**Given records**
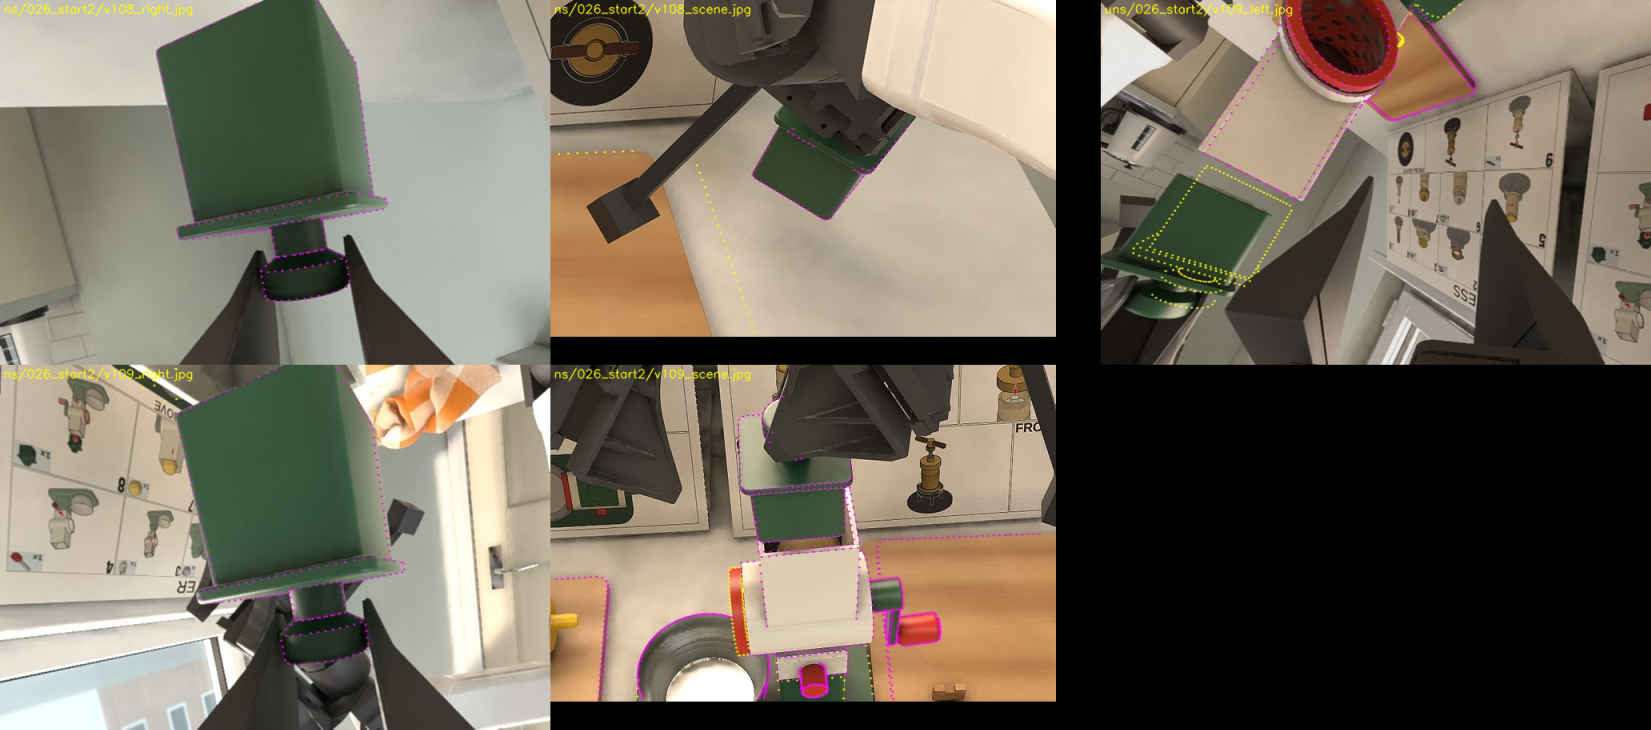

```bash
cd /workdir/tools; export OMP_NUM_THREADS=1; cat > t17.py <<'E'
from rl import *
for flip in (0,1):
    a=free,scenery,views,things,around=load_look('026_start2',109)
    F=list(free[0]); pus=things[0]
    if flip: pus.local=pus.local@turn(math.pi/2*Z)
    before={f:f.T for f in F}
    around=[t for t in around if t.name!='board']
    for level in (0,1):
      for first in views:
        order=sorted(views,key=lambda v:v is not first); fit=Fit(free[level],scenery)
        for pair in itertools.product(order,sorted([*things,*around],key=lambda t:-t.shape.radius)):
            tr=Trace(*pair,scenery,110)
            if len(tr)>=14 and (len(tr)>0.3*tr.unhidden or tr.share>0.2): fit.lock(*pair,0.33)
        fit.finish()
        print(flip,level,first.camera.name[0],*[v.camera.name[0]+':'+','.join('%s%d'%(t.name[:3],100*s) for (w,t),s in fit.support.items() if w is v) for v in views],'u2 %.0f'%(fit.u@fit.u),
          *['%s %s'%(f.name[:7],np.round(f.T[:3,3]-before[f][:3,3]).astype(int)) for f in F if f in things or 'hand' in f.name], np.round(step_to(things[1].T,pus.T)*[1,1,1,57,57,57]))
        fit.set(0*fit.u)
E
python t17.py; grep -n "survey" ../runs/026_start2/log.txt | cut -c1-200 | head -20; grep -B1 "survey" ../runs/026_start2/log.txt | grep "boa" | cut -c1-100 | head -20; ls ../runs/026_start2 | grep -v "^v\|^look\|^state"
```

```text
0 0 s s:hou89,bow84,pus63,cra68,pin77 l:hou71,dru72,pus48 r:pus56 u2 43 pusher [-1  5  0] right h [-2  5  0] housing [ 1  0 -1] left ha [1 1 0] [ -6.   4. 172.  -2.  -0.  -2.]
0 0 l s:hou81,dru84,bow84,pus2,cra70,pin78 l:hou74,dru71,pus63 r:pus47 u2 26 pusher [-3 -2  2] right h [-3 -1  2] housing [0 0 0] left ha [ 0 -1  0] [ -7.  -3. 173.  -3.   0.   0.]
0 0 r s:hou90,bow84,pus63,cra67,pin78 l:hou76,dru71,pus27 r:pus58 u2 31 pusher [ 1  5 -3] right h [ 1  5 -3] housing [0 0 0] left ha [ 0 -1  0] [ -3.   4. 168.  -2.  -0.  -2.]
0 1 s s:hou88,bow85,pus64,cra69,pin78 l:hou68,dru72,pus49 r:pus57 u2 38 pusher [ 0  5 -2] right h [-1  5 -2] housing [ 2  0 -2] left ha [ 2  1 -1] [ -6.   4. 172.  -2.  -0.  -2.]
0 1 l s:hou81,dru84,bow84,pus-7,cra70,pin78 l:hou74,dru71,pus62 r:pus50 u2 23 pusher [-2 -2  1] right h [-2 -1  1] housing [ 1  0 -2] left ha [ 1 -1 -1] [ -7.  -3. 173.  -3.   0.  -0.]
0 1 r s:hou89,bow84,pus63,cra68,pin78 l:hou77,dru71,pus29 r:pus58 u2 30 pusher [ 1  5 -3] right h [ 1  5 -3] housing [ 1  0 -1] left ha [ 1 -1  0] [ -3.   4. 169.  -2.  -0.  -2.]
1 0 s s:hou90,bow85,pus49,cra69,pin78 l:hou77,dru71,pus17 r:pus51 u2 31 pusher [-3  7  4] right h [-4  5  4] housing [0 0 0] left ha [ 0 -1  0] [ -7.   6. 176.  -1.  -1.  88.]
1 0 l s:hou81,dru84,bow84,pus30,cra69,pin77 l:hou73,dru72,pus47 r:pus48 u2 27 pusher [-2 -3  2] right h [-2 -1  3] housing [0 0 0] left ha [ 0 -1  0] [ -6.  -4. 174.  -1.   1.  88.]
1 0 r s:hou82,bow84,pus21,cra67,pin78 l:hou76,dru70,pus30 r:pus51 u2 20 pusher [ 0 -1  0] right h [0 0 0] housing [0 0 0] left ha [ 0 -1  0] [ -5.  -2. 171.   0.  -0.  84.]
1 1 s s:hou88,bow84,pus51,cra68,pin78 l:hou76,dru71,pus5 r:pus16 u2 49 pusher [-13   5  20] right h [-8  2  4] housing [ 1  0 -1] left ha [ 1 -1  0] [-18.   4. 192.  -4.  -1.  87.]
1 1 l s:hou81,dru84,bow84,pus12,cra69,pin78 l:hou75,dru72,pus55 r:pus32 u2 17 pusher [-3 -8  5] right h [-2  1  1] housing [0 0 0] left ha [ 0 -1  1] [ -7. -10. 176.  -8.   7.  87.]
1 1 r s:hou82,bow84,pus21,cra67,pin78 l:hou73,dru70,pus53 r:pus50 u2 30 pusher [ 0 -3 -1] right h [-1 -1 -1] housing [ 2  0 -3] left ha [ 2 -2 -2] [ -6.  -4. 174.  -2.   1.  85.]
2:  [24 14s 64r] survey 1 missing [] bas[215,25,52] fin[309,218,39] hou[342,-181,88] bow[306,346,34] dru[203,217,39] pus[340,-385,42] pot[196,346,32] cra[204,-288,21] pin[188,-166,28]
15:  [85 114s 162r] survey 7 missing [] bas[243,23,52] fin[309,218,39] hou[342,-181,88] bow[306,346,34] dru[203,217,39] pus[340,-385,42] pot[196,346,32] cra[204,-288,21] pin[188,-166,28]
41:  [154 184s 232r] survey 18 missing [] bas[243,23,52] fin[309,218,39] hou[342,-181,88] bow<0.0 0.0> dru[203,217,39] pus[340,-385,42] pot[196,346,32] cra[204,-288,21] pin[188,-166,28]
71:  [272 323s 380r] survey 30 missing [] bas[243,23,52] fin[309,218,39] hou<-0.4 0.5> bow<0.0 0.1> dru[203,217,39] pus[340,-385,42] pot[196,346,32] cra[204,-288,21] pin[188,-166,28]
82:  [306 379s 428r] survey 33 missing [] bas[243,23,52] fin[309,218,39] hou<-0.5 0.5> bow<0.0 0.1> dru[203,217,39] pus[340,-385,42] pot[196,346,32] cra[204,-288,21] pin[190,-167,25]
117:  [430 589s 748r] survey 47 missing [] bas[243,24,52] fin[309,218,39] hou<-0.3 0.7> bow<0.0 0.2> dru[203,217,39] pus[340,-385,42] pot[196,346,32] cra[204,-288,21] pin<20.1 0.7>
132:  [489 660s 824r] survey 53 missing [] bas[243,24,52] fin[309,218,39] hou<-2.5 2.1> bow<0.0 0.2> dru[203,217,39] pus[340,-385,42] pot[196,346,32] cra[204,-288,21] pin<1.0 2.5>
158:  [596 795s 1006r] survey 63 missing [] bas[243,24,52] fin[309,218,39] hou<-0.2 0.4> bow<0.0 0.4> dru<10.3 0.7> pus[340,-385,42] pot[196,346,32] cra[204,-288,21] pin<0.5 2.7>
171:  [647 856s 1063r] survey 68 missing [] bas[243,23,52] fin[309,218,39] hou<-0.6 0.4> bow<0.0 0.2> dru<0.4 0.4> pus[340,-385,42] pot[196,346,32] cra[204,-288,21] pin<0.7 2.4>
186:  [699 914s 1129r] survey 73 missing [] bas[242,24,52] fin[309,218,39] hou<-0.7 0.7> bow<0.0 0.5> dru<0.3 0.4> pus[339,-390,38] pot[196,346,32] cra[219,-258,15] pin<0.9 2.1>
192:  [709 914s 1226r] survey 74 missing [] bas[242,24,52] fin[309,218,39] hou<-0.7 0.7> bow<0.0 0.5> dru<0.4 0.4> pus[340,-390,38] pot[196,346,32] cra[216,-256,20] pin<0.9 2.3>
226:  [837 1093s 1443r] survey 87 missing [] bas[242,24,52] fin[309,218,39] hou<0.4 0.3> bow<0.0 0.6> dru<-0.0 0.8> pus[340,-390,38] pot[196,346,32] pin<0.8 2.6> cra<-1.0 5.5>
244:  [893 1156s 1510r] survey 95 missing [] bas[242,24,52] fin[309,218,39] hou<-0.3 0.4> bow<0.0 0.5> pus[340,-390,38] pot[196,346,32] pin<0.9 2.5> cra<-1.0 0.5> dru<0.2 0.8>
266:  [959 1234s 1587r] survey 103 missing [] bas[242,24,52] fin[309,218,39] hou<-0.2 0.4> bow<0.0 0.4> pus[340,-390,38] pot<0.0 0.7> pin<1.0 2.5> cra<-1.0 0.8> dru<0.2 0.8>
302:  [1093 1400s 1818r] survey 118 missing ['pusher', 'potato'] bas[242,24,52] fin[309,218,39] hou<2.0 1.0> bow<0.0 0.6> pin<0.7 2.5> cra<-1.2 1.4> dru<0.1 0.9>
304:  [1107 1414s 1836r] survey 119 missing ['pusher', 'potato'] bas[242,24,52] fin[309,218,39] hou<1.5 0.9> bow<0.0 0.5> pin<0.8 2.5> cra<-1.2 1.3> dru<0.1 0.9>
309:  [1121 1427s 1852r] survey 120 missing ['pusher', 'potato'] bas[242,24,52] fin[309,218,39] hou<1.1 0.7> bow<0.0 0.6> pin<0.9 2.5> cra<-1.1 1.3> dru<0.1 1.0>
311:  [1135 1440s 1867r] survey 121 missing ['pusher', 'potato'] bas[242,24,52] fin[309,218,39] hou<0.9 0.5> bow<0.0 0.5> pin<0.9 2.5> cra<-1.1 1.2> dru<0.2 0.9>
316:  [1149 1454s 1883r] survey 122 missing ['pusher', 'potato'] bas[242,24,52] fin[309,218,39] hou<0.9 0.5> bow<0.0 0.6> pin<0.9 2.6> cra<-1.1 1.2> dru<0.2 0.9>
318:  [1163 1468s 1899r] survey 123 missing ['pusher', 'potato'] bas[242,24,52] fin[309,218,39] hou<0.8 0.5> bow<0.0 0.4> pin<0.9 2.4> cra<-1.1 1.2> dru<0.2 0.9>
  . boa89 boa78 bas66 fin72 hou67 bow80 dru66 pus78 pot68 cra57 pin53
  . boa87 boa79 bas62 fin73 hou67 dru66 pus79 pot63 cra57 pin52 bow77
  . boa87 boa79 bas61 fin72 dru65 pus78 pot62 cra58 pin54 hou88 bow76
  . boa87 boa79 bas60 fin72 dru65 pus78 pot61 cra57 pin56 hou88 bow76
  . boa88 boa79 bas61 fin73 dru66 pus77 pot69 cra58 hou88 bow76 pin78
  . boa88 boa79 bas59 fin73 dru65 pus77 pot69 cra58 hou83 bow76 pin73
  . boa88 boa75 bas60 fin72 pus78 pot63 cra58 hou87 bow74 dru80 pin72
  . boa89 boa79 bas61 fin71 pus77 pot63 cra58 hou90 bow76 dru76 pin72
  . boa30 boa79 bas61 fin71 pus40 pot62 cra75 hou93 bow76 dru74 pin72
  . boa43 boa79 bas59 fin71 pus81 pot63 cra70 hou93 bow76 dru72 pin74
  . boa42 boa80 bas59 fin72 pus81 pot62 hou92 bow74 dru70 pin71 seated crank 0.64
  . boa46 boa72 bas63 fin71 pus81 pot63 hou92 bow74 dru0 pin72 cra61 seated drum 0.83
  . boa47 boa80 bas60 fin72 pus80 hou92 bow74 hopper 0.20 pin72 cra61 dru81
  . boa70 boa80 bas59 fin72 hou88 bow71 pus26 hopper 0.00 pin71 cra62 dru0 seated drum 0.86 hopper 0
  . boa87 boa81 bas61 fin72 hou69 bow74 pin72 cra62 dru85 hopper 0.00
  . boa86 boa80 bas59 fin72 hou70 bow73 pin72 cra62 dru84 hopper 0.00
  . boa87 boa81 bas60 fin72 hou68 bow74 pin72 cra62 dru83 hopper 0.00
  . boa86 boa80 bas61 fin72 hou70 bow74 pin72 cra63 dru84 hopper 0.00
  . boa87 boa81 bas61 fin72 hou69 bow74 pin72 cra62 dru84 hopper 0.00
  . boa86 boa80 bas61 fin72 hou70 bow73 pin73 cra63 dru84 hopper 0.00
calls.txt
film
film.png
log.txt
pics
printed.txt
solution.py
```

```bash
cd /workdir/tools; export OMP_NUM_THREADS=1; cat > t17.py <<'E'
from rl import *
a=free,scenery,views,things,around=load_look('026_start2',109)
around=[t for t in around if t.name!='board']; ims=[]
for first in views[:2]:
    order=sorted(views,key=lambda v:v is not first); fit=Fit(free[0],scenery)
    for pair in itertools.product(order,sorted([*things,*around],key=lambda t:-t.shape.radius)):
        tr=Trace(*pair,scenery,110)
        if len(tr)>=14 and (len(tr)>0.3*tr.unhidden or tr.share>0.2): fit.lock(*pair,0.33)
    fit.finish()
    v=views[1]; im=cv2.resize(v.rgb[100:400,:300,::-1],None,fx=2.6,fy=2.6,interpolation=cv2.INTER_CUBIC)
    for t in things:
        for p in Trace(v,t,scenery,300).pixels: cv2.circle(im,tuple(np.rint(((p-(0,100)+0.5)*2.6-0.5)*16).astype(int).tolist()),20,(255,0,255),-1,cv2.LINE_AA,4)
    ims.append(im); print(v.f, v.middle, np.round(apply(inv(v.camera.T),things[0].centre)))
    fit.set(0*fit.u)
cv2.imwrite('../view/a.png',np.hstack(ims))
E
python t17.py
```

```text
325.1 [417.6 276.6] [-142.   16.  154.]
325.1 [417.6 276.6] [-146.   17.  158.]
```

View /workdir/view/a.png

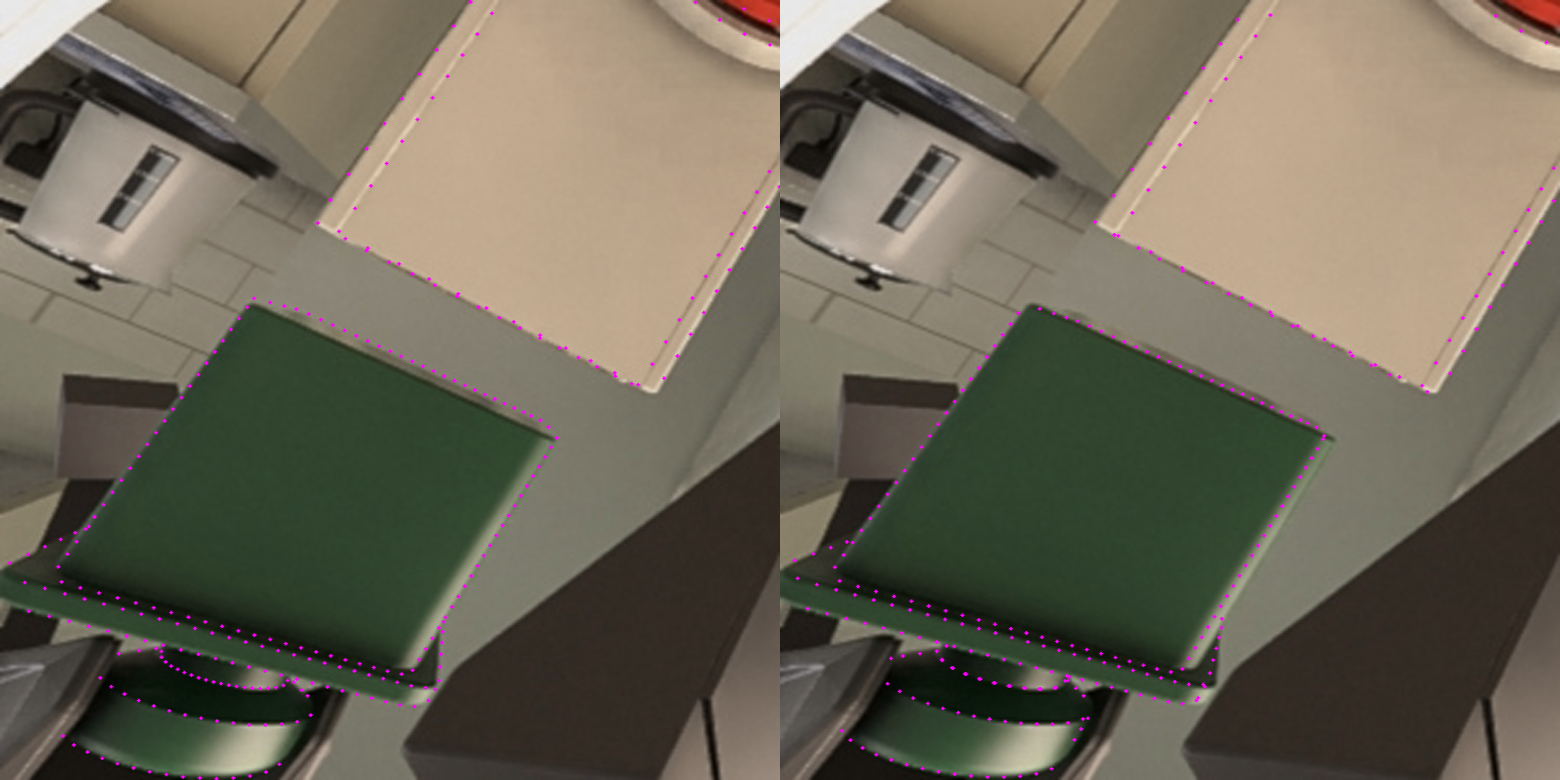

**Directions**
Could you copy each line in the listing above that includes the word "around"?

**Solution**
    a=free,scenery,views,things,around=load_look('026_start2',109)
    around=[t for t in around if t.name!='board']
        for pair in itertools.product(order,sorted([*things,*around],key=lambda t:-t.shape.radius)):
a=free,scenery,views,things,around=load_look('026_start2',109)
around=[t for t in around if t.name!='board']; ims=[]
    for pair in itertools.product(order,sorted([*things,*around],key=lambda t:-t.shape.radius)):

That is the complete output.